Partendo dalle finiture, anche qui VFC non si è lasciata scappare un bel niente... veramente di alto livello.

La verniciatura ed anche i metalli di questa serie 74 risultano però essere di qualità inferiore se paragonati ai nuovi AIMS appena sfornati.

La vernice si riga facilmente, quanto altrettanto facilmente si ammacca il metallo... cosa che non accade negli AIMS.




La finitura delle parti in legno è però sempre spettacolare.






La meccanica è la stessa recensita nel topic dell'AIMS (non sto a ripeterne la descrizione), senza però il fastidioso maccanismo di azionamento dell'otturatore.




All'interno, l'unica differenza trovata dal GB dell'AIMS è il pistone.

Qui si utilizza un pistone con rotaie alleggerite High Speed.
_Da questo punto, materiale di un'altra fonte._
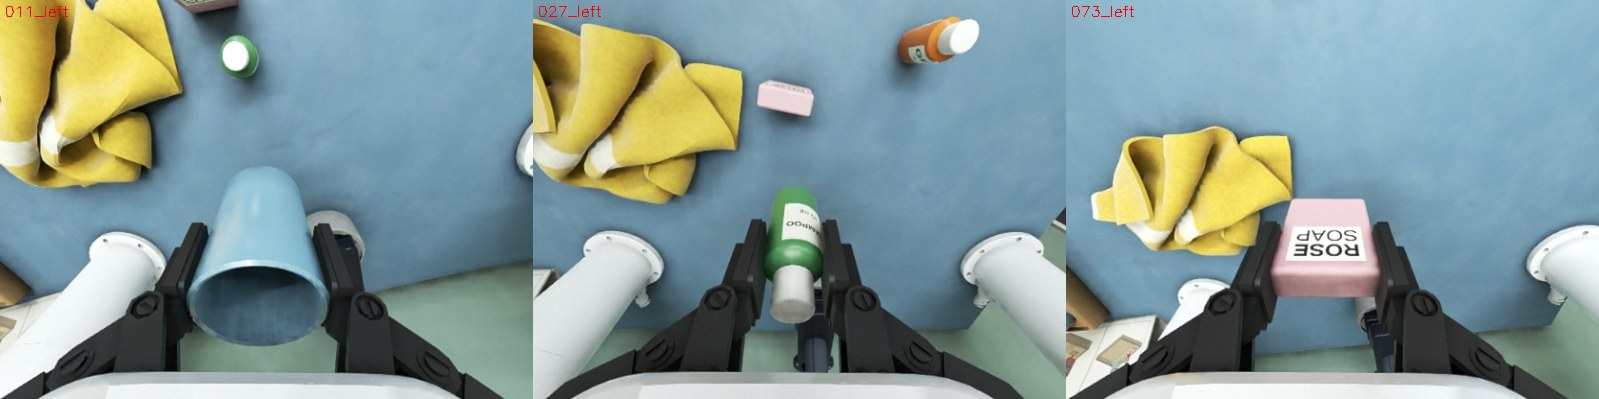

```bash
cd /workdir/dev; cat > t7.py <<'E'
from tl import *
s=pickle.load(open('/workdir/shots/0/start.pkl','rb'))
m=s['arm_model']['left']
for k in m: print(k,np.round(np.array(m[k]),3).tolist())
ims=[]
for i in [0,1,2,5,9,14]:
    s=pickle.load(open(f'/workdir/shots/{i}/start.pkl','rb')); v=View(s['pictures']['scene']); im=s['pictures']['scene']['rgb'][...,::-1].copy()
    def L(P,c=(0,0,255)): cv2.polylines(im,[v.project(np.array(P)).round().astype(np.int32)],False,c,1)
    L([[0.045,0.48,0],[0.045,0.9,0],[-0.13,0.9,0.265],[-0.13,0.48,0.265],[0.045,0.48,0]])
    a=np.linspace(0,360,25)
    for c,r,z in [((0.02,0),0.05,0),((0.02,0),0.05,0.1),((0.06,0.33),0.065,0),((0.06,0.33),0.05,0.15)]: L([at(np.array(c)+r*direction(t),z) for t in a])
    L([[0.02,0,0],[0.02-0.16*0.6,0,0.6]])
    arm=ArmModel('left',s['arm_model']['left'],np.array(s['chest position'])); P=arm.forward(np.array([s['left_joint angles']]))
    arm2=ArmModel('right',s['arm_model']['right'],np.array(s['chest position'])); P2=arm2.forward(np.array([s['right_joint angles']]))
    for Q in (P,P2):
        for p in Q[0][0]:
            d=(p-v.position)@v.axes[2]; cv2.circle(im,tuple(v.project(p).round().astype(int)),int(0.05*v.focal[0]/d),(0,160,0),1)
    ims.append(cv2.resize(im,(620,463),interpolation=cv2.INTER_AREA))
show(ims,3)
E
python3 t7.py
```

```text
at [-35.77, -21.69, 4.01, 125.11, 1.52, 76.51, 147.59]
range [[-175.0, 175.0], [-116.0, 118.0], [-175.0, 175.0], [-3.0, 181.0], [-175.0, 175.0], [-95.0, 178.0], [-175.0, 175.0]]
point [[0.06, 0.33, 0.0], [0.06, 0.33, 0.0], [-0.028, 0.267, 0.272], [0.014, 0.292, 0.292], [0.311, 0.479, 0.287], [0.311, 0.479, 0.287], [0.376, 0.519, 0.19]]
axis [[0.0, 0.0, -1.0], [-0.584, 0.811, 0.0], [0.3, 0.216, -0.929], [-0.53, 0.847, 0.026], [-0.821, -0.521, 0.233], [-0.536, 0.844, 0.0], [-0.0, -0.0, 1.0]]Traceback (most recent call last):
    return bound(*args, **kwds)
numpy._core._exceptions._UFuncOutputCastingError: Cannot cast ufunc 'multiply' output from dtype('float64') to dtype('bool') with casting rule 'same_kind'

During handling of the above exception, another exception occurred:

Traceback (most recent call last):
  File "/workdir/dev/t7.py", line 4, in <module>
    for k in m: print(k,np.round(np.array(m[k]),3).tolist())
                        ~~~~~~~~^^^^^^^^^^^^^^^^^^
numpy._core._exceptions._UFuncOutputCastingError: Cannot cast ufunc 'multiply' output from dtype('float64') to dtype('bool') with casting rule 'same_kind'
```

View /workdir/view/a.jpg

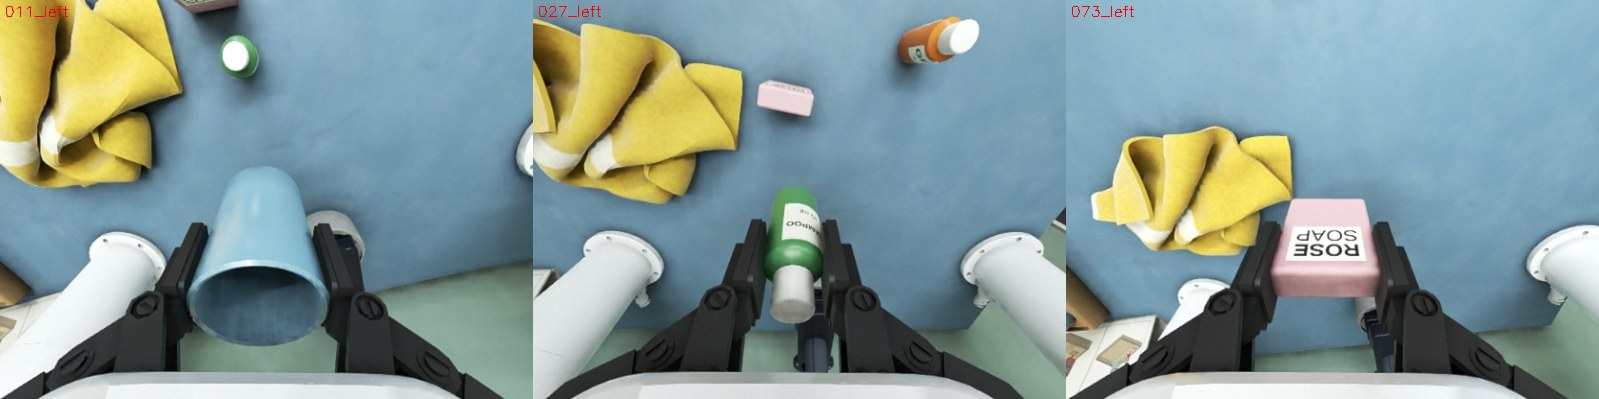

Gli ingranaggi erano da spessorare, il grasso praticamente nullo, le boccole in plastica.




Il ROF risulta essere interessante, con una 11.1 si aggira sui 25 bb/sec di serie.
Il gommino hop-up funziona bene, è sensibile alle regolazioni.

Compatibilità caricatori: King Arms e Dboy funzionano alla grande senza alcun intoppo.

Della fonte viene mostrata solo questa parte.